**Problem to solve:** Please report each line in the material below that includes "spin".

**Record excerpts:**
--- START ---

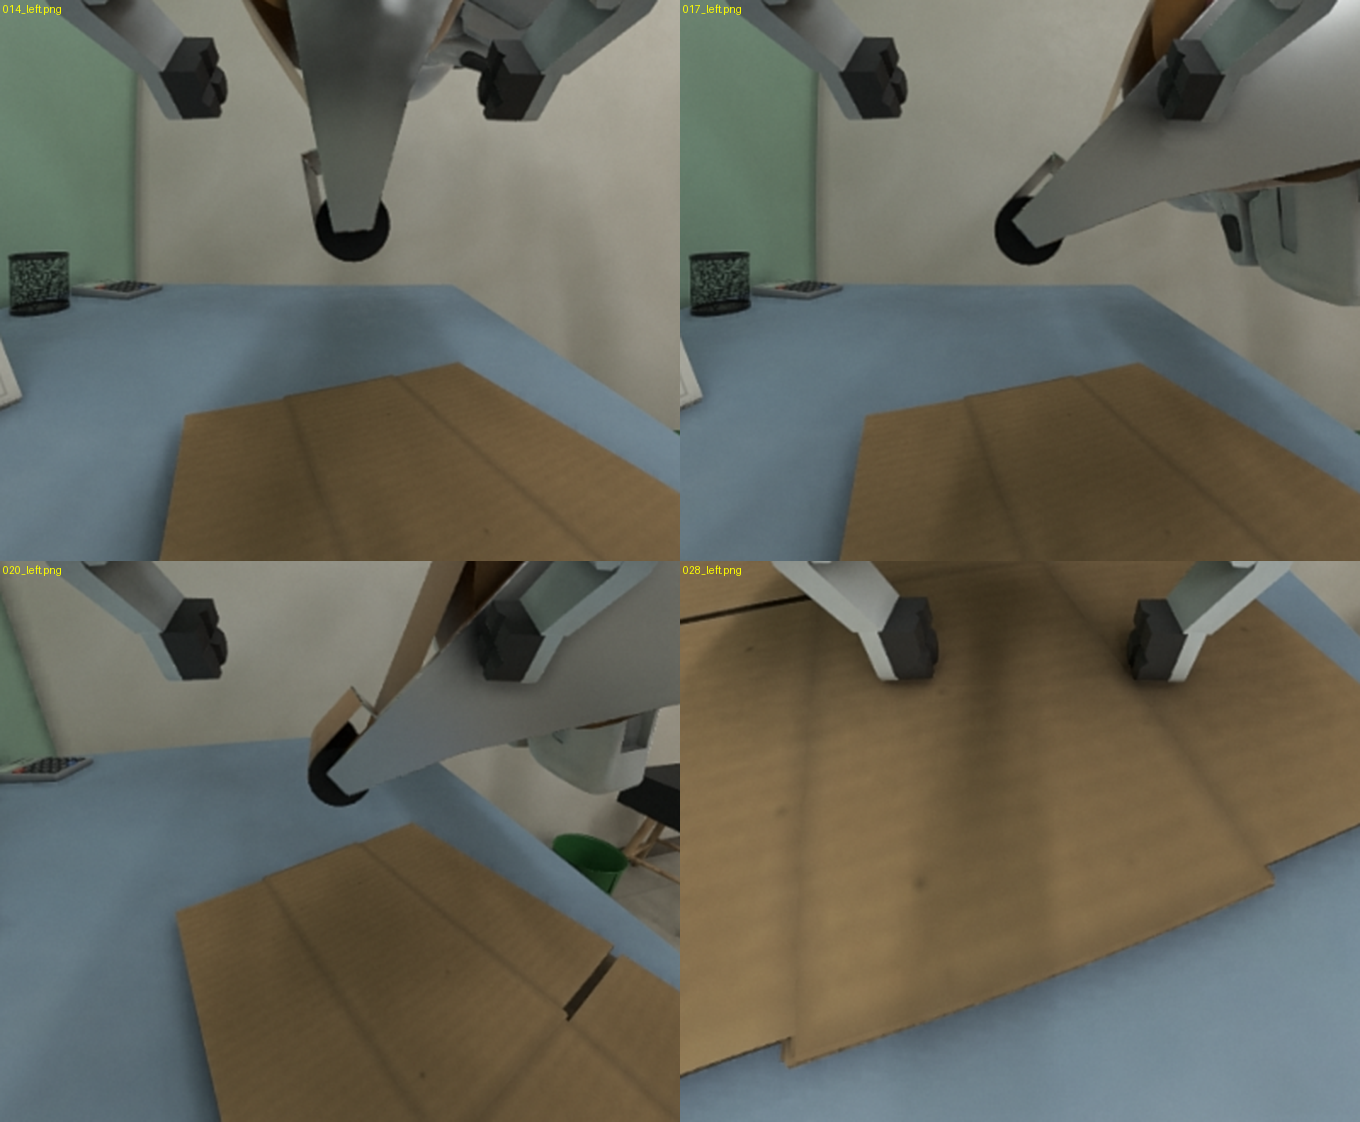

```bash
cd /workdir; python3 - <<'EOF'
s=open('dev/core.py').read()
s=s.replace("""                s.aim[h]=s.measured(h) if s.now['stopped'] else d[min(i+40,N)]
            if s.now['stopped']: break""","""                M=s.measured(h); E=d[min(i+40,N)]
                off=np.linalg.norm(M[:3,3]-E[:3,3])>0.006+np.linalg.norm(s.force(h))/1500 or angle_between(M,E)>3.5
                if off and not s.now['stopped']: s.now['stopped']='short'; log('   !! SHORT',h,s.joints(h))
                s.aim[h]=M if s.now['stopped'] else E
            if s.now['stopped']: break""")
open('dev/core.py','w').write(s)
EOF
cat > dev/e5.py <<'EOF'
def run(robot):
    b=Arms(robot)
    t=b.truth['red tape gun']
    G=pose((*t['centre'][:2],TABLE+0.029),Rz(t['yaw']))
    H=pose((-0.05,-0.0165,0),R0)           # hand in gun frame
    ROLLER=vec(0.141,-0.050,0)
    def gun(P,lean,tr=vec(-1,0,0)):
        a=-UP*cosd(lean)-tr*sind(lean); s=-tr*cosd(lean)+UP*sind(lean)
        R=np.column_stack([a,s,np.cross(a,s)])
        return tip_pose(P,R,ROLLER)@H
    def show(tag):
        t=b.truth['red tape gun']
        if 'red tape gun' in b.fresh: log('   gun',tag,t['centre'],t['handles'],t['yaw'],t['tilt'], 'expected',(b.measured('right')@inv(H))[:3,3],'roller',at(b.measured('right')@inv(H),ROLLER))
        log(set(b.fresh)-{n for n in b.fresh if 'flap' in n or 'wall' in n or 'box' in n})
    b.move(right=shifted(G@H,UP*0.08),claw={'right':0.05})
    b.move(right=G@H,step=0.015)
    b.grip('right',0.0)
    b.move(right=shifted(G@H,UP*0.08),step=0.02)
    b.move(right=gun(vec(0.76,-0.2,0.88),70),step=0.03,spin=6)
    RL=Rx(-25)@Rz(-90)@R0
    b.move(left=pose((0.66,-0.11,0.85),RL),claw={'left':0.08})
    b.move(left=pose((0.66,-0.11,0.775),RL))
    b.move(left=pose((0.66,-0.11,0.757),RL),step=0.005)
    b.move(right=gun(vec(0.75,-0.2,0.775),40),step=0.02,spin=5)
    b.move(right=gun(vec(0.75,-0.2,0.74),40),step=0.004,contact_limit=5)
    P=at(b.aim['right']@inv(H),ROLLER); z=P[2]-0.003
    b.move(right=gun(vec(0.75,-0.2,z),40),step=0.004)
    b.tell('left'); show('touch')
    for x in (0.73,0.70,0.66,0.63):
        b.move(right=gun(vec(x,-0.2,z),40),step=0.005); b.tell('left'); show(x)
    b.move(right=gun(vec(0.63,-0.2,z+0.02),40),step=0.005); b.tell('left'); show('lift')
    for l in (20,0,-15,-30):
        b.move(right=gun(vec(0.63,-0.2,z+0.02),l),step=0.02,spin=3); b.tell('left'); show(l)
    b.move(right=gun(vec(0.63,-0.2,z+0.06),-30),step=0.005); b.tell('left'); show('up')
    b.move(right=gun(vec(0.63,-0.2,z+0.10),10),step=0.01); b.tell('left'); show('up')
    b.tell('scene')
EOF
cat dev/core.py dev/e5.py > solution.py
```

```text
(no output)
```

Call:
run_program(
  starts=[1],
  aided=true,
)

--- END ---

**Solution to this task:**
    b.move(right=gun(vec(0.76,-0.2,0.88),70),step=0.03,spin=6)
    b.move(right=gun(vec(0.75,-0.2,0.775),40),step=0.02,spin=5)
        b.move(right=gun(vec(0.63,-0.2,z+0.02),l),step=0.02,spin=3); b.tell('left'); show(l)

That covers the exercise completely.